Potential mistake: Not researching the host-side IOMMU group topology first. The assistant had already investigated IOMMU groups on the Proxmox host in earlier messages, discovering that ACS disable did not merge the groups. However, the research in message 366 focuses on VM-side and software-level solutions rather than confirming the hardware-level impossibility. A more direct approach might have been to research "IOMMU groups separate root complexes P2P impossible" rather than the more general "GPU P2P in VM."
The Thinking Process Visible in the Message
While the message itself does not contain explicit reasoning text (it is purely tool calls), the thinking process is visible in the selection of research targets. The assistant's reasoning can be reconstructed:
- Problem identification: P2P shows "NS" for all GPU pairs despite successful Q35 migration and PCIe passthrough.
- Hypothesis formation: The issue is related to VFIO/IOMMU configuration in the KVM environment, not to the guest OS or NVIDIA driver settings.
- Research strategy: Gather information from two complementary sources—community experience (GitHub issues) and vendor guidance (NVIDIA documentation).
- Execution: Launch parallel fetches to both sources, minimizing latency. The choice to use
webfetch(a tool for fetching web content as markdown) rather thanbash(for running commands on the host or guest) is significant. It signals that the assistant has exhausted the diagnostic commands available on the systems and needs external knowledge. The VM and host have been queried, dmesg has been examined, nvidia-smi has been run—the data is in. Now it's time to interpret that data against known solutions and documented constraints.
Broader Implications: The Virtualization Tax on GPU Computing
This message, in its quiet way, touches on one of the most significant challenges in modern AI infrastructure: the tension between virtualization (which provides isolation, flexibility, and manageability) and the demands of tightly-coupled multi-GPU workloads. NVIDIA's GPUs were designed for bare-metal deployments where P2P DMA is straightforward. Virtualization layers like KVM/VFIO introduce IOMMU domains that, while essential for security and isolation, can block the direct device-to-device communication that high-performance inference requires.
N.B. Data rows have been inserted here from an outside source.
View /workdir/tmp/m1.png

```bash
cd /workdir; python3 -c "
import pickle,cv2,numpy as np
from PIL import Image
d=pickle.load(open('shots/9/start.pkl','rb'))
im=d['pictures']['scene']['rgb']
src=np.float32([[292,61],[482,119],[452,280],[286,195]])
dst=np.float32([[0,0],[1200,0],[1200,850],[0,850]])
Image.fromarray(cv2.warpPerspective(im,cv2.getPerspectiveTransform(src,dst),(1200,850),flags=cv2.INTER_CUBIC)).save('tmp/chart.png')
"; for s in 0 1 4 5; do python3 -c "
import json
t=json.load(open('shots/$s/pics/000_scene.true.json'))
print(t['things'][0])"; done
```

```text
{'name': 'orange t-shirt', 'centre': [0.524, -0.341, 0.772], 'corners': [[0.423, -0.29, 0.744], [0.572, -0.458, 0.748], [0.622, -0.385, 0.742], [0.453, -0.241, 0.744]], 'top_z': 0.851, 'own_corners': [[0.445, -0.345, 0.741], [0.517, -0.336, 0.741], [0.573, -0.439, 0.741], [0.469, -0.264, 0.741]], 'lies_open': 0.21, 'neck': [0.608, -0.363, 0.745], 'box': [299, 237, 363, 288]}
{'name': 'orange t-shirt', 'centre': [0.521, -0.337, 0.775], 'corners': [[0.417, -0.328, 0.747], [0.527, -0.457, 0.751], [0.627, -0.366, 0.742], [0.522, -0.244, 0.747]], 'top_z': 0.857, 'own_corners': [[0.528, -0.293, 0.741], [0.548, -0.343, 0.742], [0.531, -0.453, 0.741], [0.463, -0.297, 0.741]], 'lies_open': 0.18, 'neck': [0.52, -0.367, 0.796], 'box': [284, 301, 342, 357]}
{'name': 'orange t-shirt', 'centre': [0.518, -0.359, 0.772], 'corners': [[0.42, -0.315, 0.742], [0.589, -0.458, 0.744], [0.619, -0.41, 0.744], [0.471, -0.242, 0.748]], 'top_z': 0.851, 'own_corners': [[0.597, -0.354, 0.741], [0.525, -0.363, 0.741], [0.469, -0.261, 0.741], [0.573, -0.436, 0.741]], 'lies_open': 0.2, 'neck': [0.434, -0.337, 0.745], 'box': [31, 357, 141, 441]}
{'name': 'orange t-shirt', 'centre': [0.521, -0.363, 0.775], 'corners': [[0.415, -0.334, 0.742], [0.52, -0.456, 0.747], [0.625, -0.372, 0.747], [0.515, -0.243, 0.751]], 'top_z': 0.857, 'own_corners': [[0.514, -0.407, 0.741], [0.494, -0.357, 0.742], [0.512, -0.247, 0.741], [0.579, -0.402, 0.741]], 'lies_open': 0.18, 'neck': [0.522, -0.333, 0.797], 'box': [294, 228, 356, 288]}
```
The research pivot in message 366 acknowledges that this is not a simple configuration problem. It is an architectural tension. The Proxmox host, the AMD EPYC platform, the ASUS motherboard design, the VFIO framework, and the NVIDIA driver all interact to produce the "NS" result. Fixing it may require changes at any of these layers—or acceptance that in this particular hardware topology, P2P is fundamentally unavailable.
Conclusion
Message 366 is a research message, and its value lies not in what it produces but in what it sets up. It is the calm before the storm of technical investigation that follows. The assistant, redirected by the user from benchmarking to problem-solving, methodically selects two high-quality information sources to understand why P2P DMA remains out of reach. This message represents the disciplined engineer's first step when faced with an unexplained limitation: stop, research, understand. The answers it yields—both from the community and from NVIDIA's own documentation—will shape the next phase of the conversation, determining whether the team can enable P2P through clever configuration or must accept the hardware topology's hard constraints.